It’s no secret that people who write these types of online journal thingies pay attention to our traffic. And occasionally an old post that we figured was long dead and buried rises out of the morass and gets a lot of traffic. In the last month, a post I wrote back on February 3 called “Harry Potter and The Gynormous Spoiler” has become our third most-visited page.
Because the piece itself is pretty much a trifle — it’s essentially me whinging about how I’m sure to be spoiled on Harry’s fate prior to actually finishing the book, poor me! — I’m surprised that it got any traffic at all. But I think that it just reflects the public’s appetite for and anticipation of the ending of these books, an appetite that has suddenly ramped up, and is just about to explode.
Our logs kind of bear that out. Most of the traffic has been coming from four search terms: “Harry Potter Spoilers,” “Harry Potter Spoiler,” “Harry Potter and the Deathly Hallows Spoilers” and “Harry Potter 7 Spoilers,” and while the piece got normal-enough traffic back in February, it had very little traffic until May 14. On that day, the pageviews went up 50,000% from the day before, and ever since that first spike, the search traffic has remained consistently high, though there was another spike on June 18th.
Why did these things happen?

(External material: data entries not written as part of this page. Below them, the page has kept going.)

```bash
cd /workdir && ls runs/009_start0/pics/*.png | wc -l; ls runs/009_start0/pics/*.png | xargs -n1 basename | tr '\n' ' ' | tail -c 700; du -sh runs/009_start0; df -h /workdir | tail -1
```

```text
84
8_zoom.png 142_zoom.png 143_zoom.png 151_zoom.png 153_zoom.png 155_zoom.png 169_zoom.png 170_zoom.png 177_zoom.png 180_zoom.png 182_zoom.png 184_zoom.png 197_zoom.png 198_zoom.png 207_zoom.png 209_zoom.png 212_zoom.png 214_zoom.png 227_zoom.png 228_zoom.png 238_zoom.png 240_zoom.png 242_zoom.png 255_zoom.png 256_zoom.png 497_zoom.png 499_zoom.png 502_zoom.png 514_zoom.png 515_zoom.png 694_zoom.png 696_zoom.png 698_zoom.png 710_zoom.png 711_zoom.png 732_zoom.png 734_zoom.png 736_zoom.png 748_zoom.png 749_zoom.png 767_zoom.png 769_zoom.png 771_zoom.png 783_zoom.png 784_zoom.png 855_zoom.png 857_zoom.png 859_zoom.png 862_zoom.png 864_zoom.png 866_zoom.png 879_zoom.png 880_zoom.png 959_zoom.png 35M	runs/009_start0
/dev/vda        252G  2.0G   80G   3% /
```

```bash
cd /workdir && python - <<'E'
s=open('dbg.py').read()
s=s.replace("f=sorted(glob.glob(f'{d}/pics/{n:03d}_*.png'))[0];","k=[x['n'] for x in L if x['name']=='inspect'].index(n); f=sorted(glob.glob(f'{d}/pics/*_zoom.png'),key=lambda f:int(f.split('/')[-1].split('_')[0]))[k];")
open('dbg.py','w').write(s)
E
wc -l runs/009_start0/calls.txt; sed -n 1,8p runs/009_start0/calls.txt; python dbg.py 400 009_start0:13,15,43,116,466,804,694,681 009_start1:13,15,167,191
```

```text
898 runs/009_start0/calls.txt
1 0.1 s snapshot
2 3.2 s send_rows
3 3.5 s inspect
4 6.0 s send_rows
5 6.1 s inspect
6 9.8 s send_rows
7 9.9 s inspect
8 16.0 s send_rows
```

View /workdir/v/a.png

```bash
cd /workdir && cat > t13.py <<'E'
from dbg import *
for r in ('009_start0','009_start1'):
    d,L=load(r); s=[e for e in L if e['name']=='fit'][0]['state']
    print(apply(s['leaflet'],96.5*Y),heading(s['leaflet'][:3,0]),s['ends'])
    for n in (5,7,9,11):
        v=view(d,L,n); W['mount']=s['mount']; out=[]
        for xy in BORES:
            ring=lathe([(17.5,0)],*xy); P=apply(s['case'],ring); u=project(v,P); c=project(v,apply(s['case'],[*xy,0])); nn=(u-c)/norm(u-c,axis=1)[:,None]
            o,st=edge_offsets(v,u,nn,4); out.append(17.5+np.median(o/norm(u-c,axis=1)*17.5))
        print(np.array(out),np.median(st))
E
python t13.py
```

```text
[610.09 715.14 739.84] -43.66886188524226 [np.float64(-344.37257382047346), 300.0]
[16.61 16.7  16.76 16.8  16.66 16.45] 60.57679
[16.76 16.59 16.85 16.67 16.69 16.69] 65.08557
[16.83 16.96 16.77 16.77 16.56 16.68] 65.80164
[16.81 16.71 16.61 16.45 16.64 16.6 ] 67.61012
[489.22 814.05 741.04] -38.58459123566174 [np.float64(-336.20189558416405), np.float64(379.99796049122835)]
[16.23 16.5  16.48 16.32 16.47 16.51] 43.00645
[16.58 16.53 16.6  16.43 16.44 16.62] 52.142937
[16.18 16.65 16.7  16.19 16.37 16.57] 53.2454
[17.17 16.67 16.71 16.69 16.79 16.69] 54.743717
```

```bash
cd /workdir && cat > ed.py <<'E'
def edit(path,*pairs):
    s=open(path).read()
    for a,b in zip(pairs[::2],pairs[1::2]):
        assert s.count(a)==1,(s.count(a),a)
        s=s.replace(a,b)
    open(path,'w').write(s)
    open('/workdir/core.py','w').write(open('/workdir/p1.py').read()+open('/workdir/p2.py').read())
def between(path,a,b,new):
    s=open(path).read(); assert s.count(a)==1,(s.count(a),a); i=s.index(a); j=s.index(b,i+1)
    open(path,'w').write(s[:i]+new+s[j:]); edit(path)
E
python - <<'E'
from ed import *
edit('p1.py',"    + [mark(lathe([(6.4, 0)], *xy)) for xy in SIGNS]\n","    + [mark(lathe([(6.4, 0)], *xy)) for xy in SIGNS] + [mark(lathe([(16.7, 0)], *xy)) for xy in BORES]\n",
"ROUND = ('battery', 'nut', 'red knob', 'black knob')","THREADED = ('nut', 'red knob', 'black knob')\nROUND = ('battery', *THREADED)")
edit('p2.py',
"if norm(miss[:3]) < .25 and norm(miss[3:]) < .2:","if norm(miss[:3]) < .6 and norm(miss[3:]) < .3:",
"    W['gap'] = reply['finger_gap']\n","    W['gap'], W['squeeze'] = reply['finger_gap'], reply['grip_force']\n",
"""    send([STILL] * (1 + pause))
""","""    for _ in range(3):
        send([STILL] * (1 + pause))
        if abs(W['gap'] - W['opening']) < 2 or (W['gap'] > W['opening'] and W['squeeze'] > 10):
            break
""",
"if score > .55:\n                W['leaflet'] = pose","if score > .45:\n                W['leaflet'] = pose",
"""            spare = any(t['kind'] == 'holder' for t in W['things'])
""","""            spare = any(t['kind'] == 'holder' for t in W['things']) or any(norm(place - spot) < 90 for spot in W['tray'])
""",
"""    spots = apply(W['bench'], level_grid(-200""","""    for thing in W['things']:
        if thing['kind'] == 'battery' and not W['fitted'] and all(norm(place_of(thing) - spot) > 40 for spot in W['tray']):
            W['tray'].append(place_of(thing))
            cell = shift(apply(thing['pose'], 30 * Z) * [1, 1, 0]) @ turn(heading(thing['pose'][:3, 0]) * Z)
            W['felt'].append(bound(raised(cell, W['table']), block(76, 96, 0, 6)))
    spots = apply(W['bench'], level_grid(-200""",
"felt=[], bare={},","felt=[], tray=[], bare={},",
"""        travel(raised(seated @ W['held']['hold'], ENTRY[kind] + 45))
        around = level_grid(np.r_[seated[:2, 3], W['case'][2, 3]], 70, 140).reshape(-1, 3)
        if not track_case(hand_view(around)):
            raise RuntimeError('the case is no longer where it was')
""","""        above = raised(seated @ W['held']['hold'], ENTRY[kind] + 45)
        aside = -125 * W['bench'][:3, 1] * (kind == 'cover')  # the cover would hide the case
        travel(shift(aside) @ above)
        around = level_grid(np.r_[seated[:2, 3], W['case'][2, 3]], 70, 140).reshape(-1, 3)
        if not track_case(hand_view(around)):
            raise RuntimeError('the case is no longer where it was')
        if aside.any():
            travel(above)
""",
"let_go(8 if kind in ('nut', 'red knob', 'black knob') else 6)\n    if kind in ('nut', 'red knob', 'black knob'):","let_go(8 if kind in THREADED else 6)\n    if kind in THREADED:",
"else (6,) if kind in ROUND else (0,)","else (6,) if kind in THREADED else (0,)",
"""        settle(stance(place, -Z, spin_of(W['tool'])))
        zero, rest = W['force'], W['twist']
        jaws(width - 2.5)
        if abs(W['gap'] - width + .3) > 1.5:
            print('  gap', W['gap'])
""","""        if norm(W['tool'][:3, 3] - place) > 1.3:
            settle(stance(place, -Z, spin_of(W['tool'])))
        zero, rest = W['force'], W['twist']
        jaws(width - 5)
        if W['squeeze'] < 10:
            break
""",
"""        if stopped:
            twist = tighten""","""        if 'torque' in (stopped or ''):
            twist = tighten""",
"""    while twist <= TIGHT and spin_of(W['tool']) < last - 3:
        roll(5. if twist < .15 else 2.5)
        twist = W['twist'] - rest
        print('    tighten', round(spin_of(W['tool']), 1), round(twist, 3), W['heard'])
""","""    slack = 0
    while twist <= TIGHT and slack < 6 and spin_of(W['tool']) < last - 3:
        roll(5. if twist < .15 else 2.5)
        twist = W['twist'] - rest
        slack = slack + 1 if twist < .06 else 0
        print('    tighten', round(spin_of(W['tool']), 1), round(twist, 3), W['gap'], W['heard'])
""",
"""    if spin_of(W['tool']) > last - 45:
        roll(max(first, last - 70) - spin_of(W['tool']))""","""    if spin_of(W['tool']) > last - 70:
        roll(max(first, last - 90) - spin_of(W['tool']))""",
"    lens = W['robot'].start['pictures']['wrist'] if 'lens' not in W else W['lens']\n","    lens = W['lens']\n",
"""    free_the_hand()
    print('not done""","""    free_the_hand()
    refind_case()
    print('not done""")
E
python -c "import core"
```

I don’t know. Maybe we lucked into good placement on Google or Yahoo on those days, or maybe some other event on those days spurred a crazy-ass amount of searches, and we were the beneficiaries. You can drive yourself crazy by thinking too hard about these things, so I normally don’t. This one is interesting, because there is going to be nothing bigger in our pop culture this summer than how J.K. Rowling answers the question of Harry Potter’s fate.
Of course, just like the reaction to the ending of The Sopranos, no matter the answer, about 1/3 of the audience is going to be absolutely pissed, 1/3 of the audience is going to think that it’s totally fracking brilliant and 1/3 of the audience will be busy creating and posting their own parodies.
And that post? It will fade back to obscurity almost immediately, because everybody will know.